Semade then filed a complaint against Estes himself, contending that Estes should be liable for the judgment because he was the company's alter ego. Under the law, that means he alleged that Estes and Heartland were the same person for all practical purposes, allowing Semade to "pierce the corporate veil" of limited liability. Semade alleged that Estes controlled all parts of the company and put income and assets in his personal accounts. However, Estes moved for summary judgment, saying Semade lacked standing because he was a director and officer of the company. The trial court agreed, and on appeal, the Third District Court of Appeal agreed.

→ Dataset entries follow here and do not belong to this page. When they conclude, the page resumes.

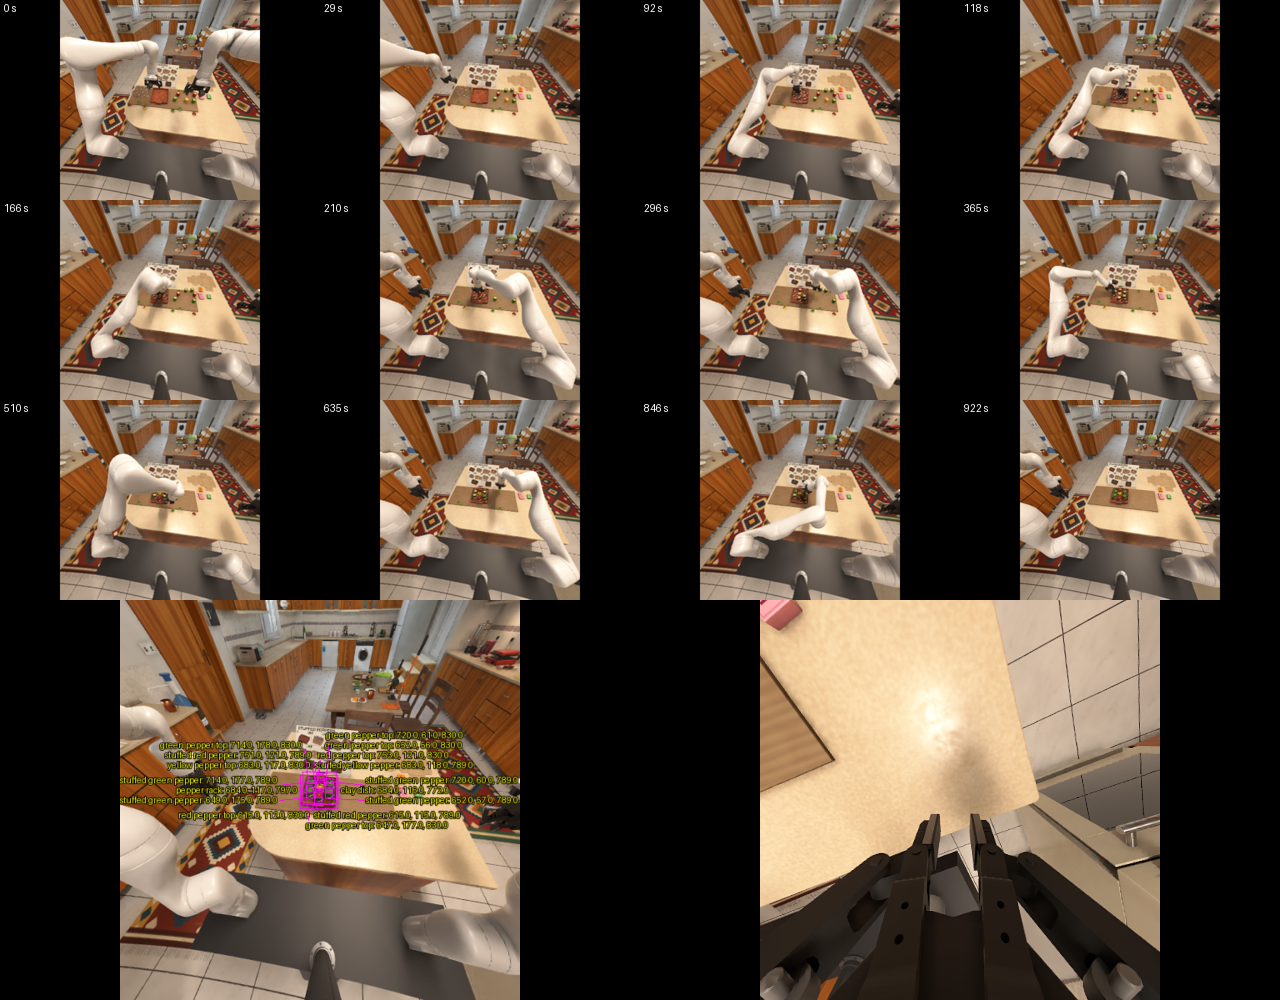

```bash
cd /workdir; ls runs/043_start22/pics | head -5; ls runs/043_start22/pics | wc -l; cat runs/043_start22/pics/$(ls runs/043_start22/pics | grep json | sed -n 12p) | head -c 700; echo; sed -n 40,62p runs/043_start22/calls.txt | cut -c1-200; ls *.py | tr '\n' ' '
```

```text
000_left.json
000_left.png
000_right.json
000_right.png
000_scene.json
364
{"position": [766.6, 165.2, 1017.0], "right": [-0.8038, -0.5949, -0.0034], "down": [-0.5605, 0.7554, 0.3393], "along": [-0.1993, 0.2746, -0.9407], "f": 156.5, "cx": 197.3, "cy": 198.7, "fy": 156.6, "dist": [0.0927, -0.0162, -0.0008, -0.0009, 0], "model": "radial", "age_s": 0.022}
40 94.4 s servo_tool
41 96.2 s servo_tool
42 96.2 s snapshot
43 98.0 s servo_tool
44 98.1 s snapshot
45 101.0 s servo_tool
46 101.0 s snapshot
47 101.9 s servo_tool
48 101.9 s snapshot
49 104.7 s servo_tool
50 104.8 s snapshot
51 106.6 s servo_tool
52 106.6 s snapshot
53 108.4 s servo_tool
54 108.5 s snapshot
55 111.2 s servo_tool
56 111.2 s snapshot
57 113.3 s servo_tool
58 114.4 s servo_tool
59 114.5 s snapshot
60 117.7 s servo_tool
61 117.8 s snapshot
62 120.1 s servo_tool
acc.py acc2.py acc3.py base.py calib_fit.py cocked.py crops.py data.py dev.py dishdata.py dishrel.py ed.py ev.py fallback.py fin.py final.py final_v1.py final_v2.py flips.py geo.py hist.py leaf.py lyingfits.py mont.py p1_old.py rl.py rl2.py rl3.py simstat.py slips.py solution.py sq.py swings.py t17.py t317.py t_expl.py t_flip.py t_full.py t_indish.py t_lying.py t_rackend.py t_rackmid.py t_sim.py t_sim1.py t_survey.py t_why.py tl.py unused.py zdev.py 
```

In its analysis, the court relied on the Illinois Supreme Court ruling in In re Rehabilitation of Centaur Insurance Co., 158 Ill. 2d (1994). That case does leave corporate officers liable, the court noted, but only to third parties who were defrauded by an officer conducting his or her personal business through the corporation. The court declined to create a new rule allowing directors to pierce the corporate veil, pointing out that such a rule would allow directors to abuse the doctrine, discarding and taking up the veil as it suits them. Furthermore, the majority argued, directors have broad rights (and a fiduciary duty) to inspect a corporation's books.

Justice Holdridge, dissenting, pointed out that the majority relied on corporate documents to determine Semade's status -- not the de facto arrangement to which both parties testified. For that reason, the justice wrote, the facts were not sufficient to support a dismissal.

As business dispute litigators in Illinois, we believe this issue is one to watch.